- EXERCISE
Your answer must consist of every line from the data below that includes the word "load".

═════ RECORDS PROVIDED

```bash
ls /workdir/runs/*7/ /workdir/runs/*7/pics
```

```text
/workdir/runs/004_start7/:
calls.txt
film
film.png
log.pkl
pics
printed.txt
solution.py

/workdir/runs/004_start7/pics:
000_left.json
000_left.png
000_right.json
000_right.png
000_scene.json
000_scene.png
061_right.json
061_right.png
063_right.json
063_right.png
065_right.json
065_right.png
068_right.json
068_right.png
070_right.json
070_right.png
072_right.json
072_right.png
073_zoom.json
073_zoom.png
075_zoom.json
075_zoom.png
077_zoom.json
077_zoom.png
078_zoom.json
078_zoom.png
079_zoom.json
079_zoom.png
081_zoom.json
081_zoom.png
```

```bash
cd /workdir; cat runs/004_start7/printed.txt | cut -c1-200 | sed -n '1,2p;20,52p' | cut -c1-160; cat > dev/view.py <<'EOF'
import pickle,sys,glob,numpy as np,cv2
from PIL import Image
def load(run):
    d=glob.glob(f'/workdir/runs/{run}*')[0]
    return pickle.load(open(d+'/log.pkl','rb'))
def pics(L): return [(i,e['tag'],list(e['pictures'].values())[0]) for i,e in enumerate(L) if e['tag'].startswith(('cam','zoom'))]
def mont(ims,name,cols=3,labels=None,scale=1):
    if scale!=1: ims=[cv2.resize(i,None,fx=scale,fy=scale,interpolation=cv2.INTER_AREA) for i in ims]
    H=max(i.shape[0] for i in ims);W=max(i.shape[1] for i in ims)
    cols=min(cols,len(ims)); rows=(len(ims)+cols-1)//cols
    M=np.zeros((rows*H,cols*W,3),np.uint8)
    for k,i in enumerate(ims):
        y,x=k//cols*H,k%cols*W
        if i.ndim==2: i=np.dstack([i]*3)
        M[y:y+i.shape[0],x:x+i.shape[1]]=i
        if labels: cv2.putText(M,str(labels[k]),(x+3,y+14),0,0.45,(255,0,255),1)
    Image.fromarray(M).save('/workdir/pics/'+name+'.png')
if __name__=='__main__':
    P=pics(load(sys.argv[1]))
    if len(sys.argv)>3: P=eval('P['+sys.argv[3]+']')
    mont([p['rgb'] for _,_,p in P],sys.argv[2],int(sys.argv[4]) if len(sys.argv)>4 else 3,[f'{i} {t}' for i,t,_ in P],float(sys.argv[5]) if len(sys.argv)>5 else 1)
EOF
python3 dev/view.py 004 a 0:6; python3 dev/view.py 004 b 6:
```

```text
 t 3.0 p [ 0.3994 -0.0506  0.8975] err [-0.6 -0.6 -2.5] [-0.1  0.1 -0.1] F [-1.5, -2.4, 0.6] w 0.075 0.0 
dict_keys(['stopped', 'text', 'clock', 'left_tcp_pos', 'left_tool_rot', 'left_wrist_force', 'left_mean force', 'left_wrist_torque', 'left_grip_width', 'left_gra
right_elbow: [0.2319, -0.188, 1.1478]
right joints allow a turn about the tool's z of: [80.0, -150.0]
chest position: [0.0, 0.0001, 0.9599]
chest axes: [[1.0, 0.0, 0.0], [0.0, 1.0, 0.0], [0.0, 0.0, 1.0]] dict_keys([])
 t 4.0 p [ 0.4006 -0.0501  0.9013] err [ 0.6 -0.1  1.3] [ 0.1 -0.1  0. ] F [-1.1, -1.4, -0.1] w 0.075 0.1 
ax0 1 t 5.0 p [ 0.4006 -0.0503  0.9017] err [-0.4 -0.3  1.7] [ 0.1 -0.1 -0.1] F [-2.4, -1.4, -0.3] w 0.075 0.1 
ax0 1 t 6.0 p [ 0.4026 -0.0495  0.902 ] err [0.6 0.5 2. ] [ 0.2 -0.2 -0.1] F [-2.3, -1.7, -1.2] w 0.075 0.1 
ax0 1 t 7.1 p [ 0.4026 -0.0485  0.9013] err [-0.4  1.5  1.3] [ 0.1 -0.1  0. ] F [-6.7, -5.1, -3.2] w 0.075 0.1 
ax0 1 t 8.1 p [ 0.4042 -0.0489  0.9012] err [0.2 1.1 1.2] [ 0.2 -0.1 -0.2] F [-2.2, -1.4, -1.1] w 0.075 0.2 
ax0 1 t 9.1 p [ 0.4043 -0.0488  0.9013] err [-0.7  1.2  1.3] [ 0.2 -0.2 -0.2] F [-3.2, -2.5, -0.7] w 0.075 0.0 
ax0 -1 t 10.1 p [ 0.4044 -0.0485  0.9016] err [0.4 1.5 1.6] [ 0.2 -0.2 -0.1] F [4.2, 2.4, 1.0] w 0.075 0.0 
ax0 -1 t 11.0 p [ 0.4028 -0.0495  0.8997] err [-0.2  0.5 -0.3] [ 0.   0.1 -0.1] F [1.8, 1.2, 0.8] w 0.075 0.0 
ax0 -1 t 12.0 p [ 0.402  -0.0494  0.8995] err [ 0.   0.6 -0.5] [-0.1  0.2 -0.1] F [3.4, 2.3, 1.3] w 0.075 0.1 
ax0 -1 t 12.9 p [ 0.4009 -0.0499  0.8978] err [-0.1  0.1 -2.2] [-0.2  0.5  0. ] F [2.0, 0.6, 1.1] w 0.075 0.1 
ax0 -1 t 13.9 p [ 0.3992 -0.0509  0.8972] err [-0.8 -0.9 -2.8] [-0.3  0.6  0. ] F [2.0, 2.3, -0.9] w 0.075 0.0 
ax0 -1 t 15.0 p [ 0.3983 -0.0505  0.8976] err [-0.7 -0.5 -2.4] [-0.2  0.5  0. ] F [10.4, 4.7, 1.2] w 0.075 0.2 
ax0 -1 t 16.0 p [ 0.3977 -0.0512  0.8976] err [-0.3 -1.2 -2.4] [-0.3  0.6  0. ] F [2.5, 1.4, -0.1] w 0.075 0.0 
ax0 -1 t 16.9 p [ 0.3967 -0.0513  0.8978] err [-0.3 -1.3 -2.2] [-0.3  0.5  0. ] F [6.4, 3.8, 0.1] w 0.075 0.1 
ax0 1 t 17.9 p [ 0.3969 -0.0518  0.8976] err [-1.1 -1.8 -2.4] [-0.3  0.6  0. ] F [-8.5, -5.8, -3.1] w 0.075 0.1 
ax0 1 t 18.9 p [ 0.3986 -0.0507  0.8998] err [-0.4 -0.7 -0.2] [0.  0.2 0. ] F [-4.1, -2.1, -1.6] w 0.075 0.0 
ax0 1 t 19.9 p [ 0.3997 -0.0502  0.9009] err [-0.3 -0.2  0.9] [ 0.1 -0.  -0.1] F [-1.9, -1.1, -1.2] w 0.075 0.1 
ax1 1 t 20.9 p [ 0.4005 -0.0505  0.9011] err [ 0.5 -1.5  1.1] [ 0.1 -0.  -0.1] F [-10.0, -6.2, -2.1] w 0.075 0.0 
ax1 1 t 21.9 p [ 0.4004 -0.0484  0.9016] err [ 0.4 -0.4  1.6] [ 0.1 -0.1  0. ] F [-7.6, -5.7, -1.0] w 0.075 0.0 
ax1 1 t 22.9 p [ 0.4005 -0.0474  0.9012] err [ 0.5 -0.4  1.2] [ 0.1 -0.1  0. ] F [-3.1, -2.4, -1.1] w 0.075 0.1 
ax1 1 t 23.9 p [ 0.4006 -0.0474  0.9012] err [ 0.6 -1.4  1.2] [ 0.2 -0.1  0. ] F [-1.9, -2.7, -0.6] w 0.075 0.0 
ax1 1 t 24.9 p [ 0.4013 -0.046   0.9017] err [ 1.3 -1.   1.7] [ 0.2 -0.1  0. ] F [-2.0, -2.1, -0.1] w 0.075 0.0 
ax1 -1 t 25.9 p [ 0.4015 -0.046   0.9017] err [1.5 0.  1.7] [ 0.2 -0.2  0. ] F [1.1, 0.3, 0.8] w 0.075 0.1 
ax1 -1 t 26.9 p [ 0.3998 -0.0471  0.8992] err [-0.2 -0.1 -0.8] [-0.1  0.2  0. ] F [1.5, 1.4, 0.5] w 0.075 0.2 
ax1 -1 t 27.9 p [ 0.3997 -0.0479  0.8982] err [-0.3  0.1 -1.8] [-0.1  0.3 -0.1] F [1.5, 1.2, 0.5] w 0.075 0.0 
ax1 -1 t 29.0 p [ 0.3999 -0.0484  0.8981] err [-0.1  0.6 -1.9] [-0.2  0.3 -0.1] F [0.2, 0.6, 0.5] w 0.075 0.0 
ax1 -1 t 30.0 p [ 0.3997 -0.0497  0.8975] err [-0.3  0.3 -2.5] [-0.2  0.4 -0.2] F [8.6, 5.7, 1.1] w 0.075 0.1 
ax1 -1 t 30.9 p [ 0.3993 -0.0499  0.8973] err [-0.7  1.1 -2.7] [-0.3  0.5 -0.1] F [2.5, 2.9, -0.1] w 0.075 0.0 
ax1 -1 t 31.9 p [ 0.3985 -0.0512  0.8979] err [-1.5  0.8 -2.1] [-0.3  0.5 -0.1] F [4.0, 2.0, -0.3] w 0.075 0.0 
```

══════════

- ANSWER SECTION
def load(run):
    return pickle.load(open(d+'/log.pkl','rb'))
    P=pics(load(sys.argv[1]))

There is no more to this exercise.